When the driving rod 410 moves, the driving link 430 moves along with the driving rod, the driving cam 460 drives the first main shaft 440 to rotate, and the protrusion 441 on the first main shaft 440 collides with the closing buckle 530, so that the closing buckle 530 rotates to be clamped with the closing half shaft 540 again, and the opening state is maintained.

It should be added that, after the closing buckle 530 and the closing half shaft 540 are separated, they will be reset again by the torsion spring; similarly, the opening buckle plate 620 and the opening half shaft 630 are reset again through the torsion spring after being separated.

Through setting up zero sequence voltage sensor 300, do not contain the iron core, can not saturate, frequency range is wide, measuring range is big, the linearity is good, can respond to zero sequence voltage, improves the accuracy of fault diagnosis, guarantees the stability of work to can not produce the overvoltage when the current output secondary is opened a way, can not produce ferromagnetic resonance yet, eliminate the major fault hidden danger in the electric power system operation, ensured the safety of personnel and equipment.

While the preferred embodiments of the present invention have been described, the present invention is not limited to the above embodiments, and those skilled in the art can make various equivalent modifications or substitutions without departing from the spirit of the present invention, and such equivalent modifications or substitutions are intended to be included within the scope of the present invention defined by the appended claims.

Claims

1. A strut-type vacuum circuit breaker, comprising:

2. A column type vacuum circuit breaker according to claim 1, wherein: the switching-on driving unit and the switching-off driving unit are shifting rods, a first switching-on locking block is arranged at the end part of the switching-on half shaft, a first switching-off locking block is arranged at the end part of the switching-off half shaft, and a second switching-on locking block matched with the first switching-on locking block and a second switching-off locking block matched with the first switching-off locking block are arranged on the shifting rods.

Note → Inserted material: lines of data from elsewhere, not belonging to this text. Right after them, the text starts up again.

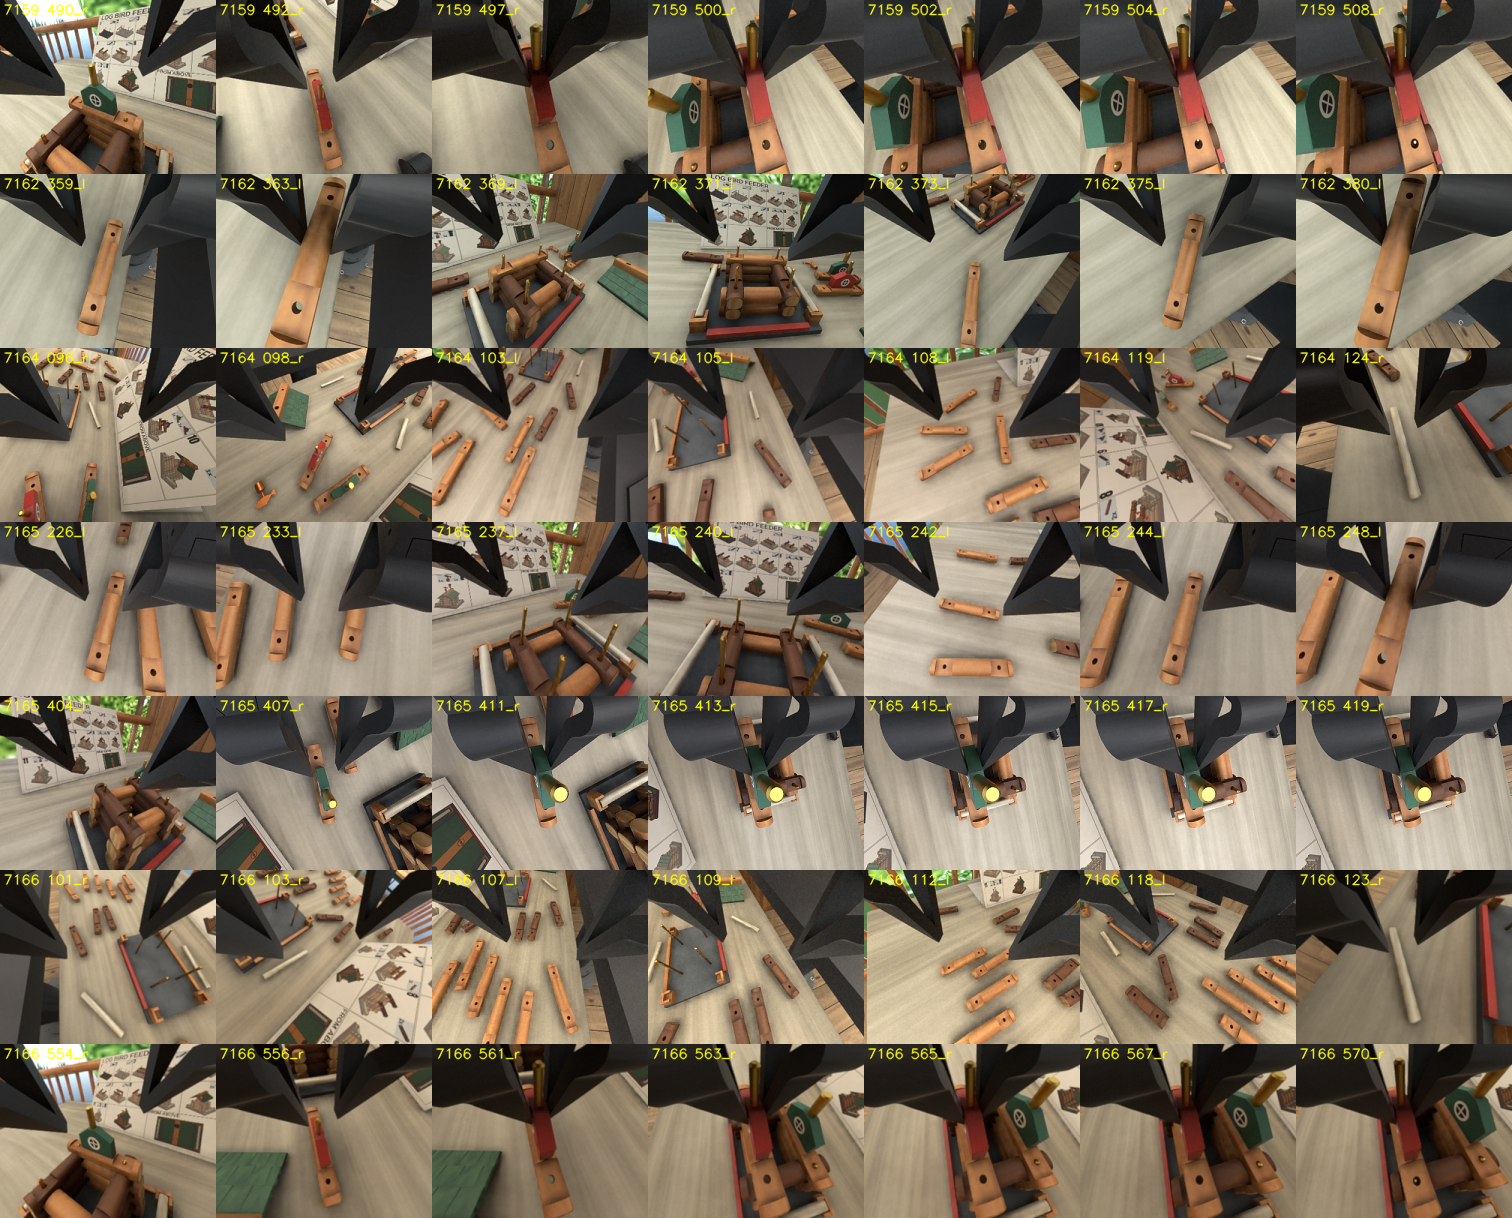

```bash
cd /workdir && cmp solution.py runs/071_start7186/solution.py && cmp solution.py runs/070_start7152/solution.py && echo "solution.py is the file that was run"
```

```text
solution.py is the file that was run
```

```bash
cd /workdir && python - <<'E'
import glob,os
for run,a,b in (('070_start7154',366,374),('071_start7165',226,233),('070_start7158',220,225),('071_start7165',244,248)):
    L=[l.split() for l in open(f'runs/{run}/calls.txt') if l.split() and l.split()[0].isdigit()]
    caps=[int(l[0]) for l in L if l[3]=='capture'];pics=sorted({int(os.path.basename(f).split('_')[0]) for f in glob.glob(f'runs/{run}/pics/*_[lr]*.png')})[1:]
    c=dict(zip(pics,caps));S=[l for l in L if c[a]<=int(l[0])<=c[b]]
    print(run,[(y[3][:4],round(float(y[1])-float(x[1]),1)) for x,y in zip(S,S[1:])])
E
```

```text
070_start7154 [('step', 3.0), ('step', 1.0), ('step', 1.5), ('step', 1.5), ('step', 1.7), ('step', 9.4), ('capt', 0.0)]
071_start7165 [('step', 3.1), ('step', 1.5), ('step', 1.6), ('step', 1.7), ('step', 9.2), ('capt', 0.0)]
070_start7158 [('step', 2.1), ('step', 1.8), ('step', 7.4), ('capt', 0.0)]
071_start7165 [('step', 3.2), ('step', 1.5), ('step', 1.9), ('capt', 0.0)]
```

3. A column type vacuum circuit breaker according to claim 1, wherein: the switching-on driving unit is a first electromagnetic push rod, and the switching-off driving unit is a second electromagnetic push rod.

4. A column type vacuum circuit breaker according to claim 1, wherein: the energy storage unit is a rocker, and the rocker is meshed with the first gear through a second gear.

5. A column type vacuum circuit breaker according to claim 1, wherein: the energy storage unit is a motor, and the motor is meshed with the first gear through a second gear.

6. A column type vacuum circuit breaker according to claim 1, wherein: the driving mechanism further comprises a first side plate and a second side plate, and the first side plate and the second side plate form a parallel double-layer structure.

7. A column type vacuum circuit breaker according to claim 1, wherein: the switching-on and switching-off pointer is used for indicating the switching-on and switching-off state and is in transmission connection with the driving connecting rod.

8. A column type vacuum circuit breaker according to claim 1, wherein: the energy storage pointer is used for indicating the energy storage state of the closing spring and is connected with the first main shaft.